Он встал из-за стола.
— Тогда обожди, соберу тебе чего-нибудь с собой, — не стала спорить та. — Потом и дорогу укажу.
Она сноровисто собрала лешему снеди; пока тот укладывал все в торбу, вышла и вернулась с чаркой медовухи в руках, поднесла:
— Уважь, выпей на посошок, пусть тебе дорога скатертью ляжет.
— Благодарствуй, хозяйка, — чинно ответил тот и, разгладив усы, неторопливо осушил чарку.
Васисдас отступил за угол. Ему было отлично видно, как русалка вывела лешего к реке, на тропку, вьющуюся вдоль берега:
— Вон туда Яр отправился. Там, около версты, брод есть.

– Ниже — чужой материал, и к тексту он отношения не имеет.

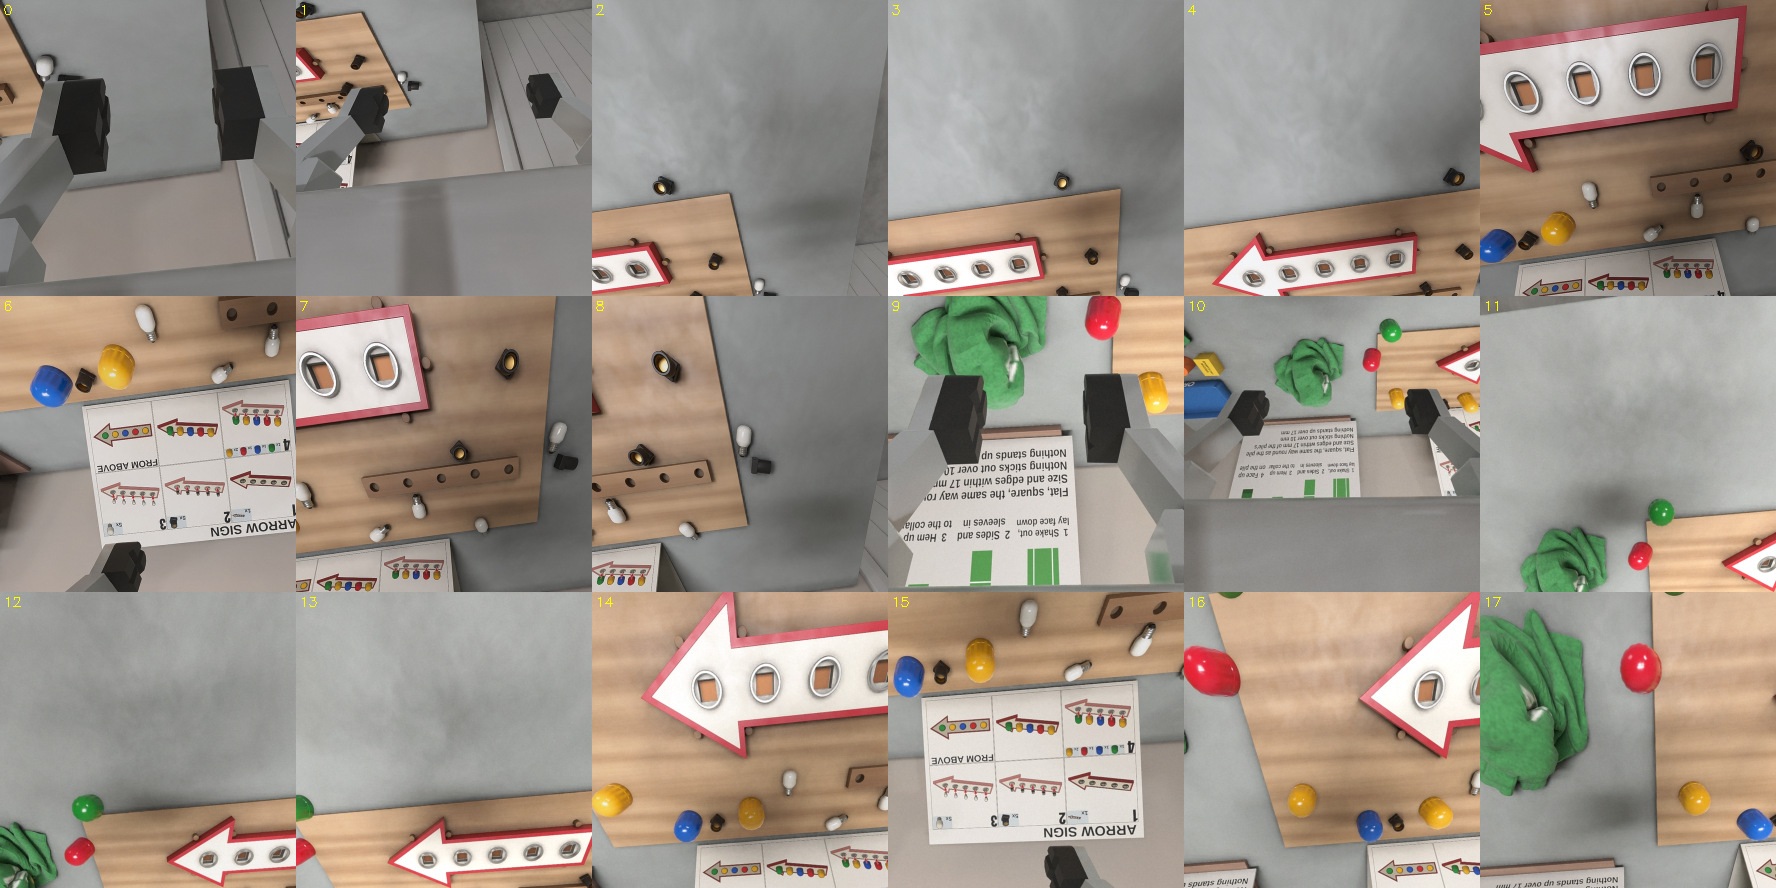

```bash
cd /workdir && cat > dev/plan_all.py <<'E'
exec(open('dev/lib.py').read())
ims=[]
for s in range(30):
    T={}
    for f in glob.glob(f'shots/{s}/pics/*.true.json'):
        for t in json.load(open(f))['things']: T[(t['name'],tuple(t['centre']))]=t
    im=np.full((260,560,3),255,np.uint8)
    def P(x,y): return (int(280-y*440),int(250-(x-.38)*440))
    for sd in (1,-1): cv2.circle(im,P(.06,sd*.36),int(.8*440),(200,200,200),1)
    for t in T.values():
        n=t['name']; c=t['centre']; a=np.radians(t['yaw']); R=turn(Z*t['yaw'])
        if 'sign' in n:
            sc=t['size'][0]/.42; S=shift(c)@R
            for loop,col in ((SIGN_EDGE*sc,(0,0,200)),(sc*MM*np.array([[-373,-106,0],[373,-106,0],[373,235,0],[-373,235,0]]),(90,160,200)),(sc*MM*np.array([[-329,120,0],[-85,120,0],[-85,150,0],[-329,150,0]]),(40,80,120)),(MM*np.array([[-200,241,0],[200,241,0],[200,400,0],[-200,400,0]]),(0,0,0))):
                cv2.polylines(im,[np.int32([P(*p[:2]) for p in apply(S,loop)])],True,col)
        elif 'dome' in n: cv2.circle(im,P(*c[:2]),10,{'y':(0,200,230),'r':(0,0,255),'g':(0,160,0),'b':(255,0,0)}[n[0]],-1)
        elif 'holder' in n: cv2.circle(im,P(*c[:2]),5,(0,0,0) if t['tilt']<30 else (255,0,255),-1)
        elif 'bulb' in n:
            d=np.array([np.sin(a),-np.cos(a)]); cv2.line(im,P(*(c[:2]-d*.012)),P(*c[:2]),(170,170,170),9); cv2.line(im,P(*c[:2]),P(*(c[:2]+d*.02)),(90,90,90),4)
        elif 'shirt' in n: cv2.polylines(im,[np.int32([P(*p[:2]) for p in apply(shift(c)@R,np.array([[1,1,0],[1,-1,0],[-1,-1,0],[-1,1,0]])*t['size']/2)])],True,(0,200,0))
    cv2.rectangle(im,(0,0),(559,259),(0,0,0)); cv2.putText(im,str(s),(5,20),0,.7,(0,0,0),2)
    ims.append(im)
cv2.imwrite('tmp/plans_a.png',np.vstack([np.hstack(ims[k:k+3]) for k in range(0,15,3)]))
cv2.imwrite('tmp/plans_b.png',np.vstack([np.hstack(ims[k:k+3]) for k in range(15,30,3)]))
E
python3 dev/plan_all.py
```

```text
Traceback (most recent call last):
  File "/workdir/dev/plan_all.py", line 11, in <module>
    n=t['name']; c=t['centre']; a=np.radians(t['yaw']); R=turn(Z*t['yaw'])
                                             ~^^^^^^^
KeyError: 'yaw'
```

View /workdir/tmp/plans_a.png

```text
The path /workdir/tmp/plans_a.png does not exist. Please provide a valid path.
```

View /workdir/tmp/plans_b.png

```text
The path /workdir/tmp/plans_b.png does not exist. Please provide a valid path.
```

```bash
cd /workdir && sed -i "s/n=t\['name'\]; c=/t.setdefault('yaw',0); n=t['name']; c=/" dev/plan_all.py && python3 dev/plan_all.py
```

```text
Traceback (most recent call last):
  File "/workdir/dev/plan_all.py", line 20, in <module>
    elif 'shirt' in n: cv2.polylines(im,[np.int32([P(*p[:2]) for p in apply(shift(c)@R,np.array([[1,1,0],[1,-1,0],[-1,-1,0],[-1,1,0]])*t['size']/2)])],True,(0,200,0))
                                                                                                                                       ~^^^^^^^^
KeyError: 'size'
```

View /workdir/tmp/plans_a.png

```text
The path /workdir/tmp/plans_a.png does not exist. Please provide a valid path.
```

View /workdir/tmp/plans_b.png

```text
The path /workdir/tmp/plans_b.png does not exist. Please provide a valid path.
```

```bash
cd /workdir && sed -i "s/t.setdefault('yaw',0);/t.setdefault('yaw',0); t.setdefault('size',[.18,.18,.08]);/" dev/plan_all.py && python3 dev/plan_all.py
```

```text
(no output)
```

Эльф кивнул сам себе: все сходится. В указанной стороне, в трех — а если не мешкать, то и двух — днях пути находился Купальский лес.
Вот и чудно. Краем глаза наблюдая, как прощаются русалка и леший, Васисдас шагнул в тень от поленницы и присел на колоду для колки дров. Пусть Ляс идет впереди, отрыв часа в три-четыре будет в самый раз. Потом, вблизи от места, эльф сумеет сократить расстояние, он ведь тоже хороший ходок в лесу. Главное — пусть этот маньяк наконец найдет свою судьбу. Скорее всего, Хмур не захочет его убивать, но Ляс наверняка попытается убить Яра, и тогда бригадиру не останется ничего иного, как удовлетворить нездоровое желание лешего.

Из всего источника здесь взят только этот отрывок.